As I close tonight, I ask you to set your sights high. Remember your heritage and those 8 million people who you 170 are so fortunate to represent. North Carolina was founded more than 400 years ago by pioneers who dared to search for a dream. Our state was built by the sweat and grit and resolve of generations who dared to be the best. They made No Excuses. That same spirit and determination has stayed with us all these years. It's the spirit that led us to fly the first plane. It's the spirit that helped us build the first, and finest, state university. It's the spirit that drives you and me to work for the people. And it's the same spirit that will help us create One North Carolina. Let our accomplishments over the next four years be remembered not just as products of my administration, but as the legacy of this Legislature, the people's Legislature, one that was willing to be bold and aggressive. The 01 Legislature.
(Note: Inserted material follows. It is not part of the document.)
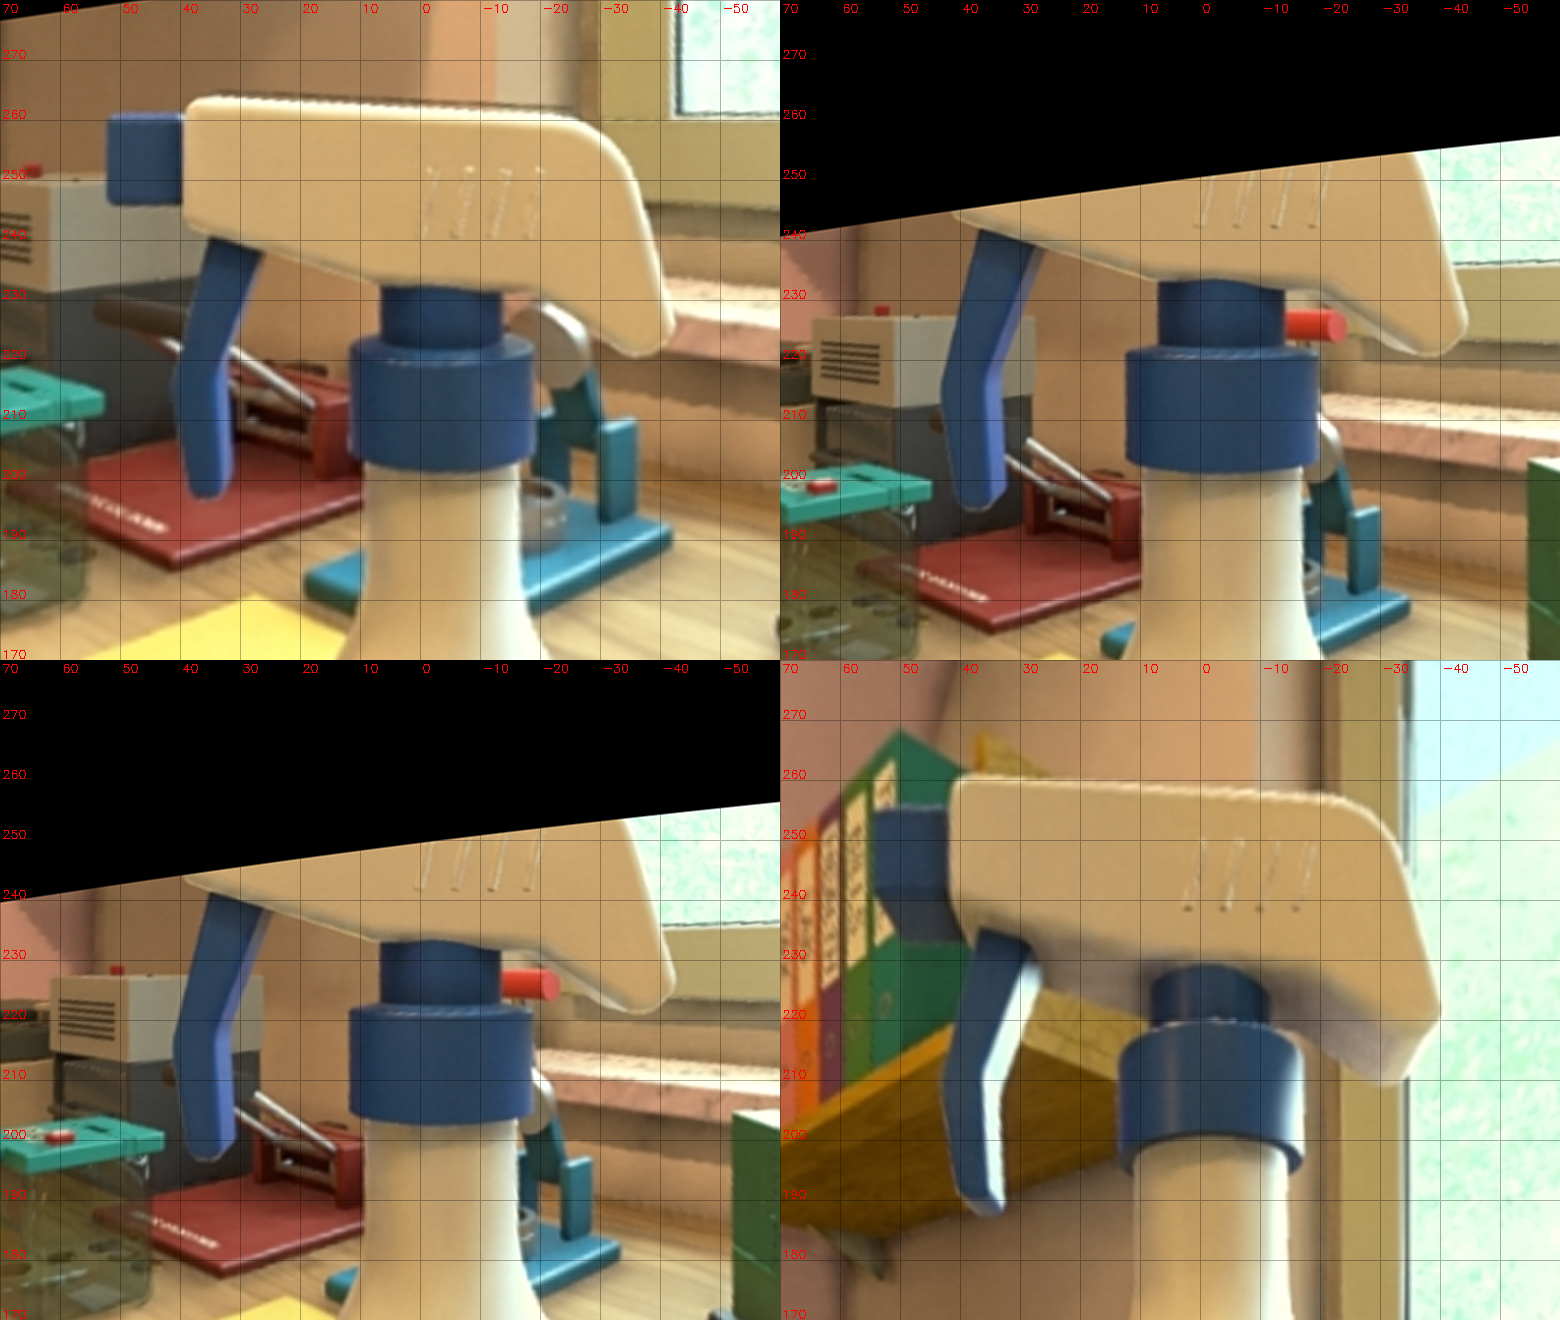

And yes, we're going to have to make some tough and controversial decisions this year - and take some political risks. I don't have to be in the Governor's Office, and you don't have to be in the General Assembly. But next year, the five-year-olds have to be in kindergarten, and the six-year-olds have to be in the first grade. Those young minds are perishable commodities - we can't just put them on a shelf for two years and hope for better economic days. We have to act this year. If we're going to be representatives of the people, then let's represent the people. If we're going to lead the state, then let's lead the state. We are not going to get there by being timid and cautious. We'll get there by being bold and aggressive.

Friends, I ran for governor because I wanted to make sure that the working men and women of this state - the people who get up early, work late, fight the traffic and pay the bills - have a champion in Raleigh. They do in me, and I believe they do in you.

I pledge tonight that I'll fight as hard as I can for you, and I'll fight as hard as I can for North Carolina. I ask you to join me. Thank you, and God Bless North Carolina.